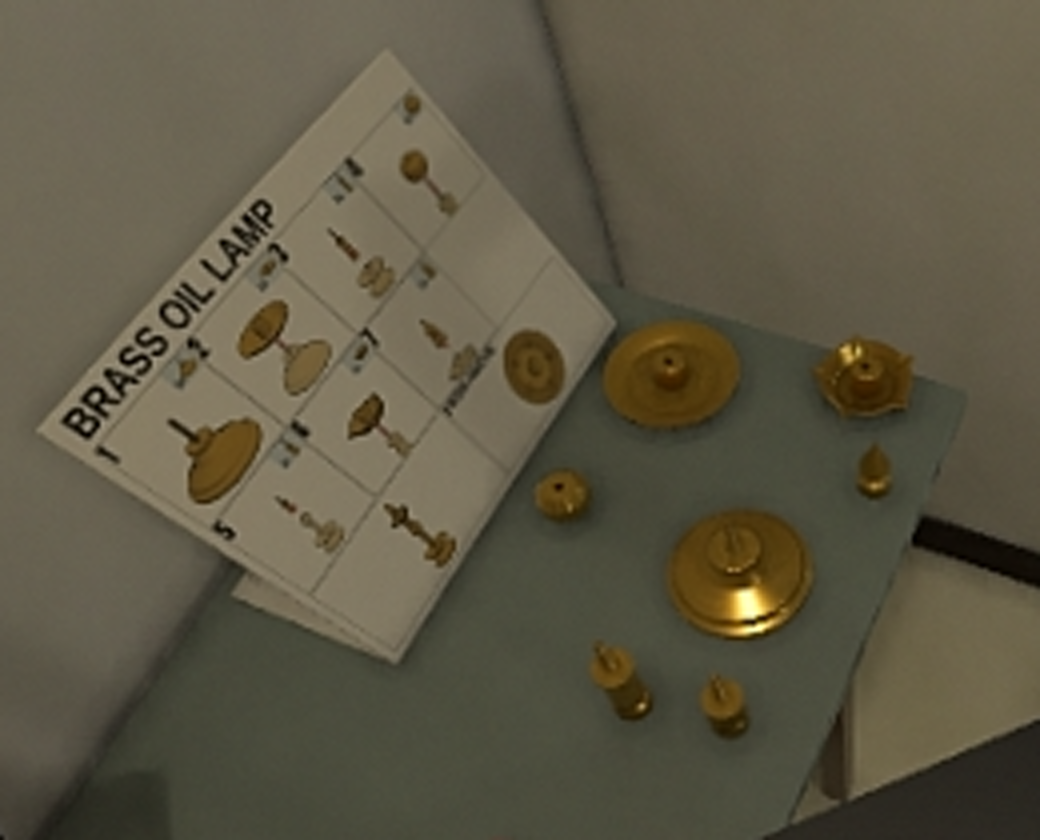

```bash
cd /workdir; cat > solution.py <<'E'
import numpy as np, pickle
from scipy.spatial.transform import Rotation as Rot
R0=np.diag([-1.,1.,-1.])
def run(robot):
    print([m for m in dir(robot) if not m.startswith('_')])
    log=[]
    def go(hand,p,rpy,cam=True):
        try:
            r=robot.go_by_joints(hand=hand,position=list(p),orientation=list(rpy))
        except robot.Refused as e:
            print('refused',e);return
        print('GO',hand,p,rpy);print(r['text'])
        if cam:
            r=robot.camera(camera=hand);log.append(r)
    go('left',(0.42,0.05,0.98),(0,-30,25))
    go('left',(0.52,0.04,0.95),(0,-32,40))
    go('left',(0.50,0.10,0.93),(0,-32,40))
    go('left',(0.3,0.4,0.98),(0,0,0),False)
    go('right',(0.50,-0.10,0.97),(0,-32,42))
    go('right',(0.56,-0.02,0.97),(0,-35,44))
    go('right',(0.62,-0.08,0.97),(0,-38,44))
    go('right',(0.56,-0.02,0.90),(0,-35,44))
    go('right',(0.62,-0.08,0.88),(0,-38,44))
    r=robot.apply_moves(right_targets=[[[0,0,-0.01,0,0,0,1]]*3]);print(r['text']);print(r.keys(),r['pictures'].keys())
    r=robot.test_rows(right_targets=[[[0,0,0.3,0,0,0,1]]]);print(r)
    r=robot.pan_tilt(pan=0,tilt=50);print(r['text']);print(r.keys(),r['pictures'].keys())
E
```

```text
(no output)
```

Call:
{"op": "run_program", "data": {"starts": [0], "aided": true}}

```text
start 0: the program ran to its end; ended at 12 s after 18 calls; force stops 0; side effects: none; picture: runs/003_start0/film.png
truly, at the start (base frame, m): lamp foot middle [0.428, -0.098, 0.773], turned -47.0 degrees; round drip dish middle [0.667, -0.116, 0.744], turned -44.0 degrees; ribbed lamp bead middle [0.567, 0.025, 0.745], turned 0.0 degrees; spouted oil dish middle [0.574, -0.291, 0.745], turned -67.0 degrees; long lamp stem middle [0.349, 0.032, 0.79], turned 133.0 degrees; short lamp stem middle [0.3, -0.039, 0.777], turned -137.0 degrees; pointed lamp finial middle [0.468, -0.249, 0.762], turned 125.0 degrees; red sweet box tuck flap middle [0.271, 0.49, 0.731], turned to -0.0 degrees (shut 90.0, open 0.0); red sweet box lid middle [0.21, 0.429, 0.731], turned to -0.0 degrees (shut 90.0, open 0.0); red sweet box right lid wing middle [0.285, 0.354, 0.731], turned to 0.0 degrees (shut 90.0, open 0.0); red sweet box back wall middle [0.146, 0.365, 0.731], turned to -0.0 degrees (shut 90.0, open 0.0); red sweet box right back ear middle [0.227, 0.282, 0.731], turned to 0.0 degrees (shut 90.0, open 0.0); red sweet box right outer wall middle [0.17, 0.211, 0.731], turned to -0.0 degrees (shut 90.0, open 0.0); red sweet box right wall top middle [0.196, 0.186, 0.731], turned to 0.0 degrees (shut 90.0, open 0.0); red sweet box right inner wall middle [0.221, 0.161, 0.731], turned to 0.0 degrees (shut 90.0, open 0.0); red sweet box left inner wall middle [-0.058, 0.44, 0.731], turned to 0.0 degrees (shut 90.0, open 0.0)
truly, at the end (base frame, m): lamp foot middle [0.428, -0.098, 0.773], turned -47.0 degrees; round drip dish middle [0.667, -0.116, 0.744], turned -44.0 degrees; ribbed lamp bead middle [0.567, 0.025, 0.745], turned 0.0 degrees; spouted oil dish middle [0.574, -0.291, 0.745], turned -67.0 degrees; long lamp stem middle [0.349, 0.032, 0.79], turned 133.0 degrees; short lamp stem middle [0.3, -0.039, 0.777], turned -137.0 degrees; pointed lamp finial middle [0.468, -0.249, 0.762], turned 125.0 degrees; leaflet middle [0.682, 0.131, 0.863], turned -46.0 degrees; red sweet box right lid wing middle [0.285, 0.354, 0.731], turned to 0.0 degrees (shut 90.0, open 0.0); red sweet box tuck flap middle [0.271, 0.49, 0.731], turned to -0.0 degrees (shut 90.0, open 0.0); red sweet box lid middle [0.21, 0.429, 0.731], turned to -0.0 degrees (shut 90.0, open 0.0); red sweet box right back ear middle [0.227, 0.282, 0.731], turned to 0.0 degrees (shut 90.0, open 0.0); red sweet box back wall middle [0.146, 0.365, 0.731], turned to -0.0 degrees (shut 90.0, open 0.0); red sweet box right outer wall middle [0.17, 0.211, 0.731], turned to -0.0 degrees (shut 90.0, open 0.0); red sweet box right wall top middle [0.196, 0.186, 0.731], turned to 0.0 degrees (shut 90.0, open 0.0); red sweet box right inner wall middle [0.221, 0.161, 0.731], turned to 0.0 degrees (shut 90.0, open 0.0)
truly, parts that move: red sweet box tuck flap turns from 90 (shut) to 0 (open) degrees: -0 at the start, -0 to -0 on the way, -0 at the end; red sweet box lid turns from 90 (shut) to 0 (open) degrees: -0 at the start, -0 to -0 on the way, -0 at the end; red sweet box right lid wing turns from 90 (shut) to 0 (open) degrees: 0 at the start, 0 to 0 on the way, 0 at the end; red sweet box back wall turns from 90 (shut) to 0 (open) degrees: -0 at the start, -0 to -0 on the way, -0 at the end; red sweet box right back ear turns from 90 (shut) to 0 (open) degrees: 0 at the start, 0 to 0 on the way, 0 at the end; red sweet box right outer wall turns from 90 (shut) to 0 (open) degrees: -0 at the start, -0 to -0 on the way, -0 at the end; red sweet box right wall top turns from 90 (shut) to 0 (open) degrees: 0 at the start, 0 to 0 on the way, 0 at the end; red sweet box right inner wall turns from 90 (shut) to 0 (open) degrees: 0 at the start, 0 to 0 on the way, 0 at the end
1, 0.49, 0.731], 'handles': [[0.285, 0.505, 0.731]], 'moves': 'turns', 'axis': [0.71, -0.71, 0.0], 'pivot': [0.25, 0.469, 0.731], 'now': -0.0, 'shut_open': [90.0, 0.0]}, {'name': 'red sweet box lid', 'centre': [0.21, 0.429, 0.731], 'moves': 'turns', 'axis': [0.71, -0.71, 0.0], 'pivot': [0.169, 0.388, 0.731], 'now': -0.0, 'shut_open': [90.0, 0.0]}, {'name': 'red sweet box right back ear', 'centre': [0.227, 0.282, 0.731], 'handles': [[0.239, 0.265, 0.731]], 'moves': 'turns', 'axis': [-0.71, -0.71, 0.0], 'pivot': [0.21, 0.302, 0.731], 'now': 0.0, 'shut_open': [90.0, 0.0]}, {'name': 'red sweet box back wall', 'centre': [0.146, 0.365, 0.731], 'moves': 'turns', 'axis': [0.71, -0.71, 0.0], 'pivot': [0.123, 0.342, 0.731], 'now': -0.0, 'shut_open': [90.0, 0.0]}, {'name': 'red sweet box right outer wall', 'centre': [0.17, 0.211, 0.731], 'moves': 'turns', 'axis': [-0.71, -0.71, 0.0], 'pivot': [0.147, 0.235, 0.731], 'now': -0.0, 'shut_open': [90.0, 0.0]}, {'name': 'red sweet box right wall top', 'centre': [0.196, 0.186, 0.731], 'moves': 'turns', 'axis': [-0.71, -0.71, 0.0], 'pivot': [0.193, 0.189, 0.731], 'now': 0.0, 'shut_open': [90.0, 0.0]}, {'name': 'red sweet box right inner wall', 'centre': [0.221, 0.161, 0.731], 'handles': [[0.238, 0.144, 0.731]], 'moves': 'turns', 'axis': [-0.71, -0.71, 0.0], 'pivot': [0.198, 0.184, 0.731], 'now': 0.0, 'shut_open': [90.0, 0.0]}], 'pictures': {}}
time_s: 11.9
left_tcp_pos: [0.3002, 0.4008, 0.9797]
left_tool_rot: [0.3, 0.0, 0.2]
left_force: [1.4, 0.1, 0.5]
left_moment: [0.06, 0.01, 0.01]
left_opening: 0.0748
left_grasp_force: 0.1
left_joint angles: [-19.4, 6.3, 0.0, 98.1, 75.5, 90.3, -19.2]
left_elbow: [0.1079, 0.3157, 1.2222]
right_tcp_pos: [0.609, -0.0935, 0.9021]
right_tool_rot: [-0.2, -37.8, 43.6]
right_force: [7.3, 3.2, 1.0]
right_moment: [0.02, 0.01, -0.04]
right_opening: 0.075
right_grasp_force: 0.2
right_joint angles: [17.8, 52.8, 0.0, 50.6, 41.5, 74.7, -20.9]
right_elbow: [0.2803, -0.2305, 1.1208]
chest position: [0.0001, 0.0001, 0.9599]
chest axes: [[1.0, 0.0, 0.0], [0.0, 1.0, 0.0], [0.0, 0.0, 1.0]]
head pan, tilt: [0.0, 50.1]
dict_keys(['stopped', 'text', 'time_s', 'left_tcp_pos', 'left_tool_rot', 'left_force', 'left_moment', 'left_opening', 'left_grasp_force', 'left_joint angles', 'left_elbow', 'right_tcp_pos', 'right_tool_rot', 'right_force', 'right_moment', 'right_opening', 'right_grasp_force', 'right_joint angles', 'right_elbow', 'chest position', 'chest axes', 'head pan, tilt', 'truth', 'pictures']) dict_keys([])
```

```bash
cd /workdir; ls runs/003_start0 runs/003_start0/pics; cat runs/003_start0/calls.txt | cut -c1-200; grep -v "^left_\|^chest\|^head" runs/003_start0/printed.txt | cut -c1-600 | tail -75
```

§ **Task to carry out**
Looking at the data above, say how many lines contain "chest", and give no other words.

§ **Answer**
4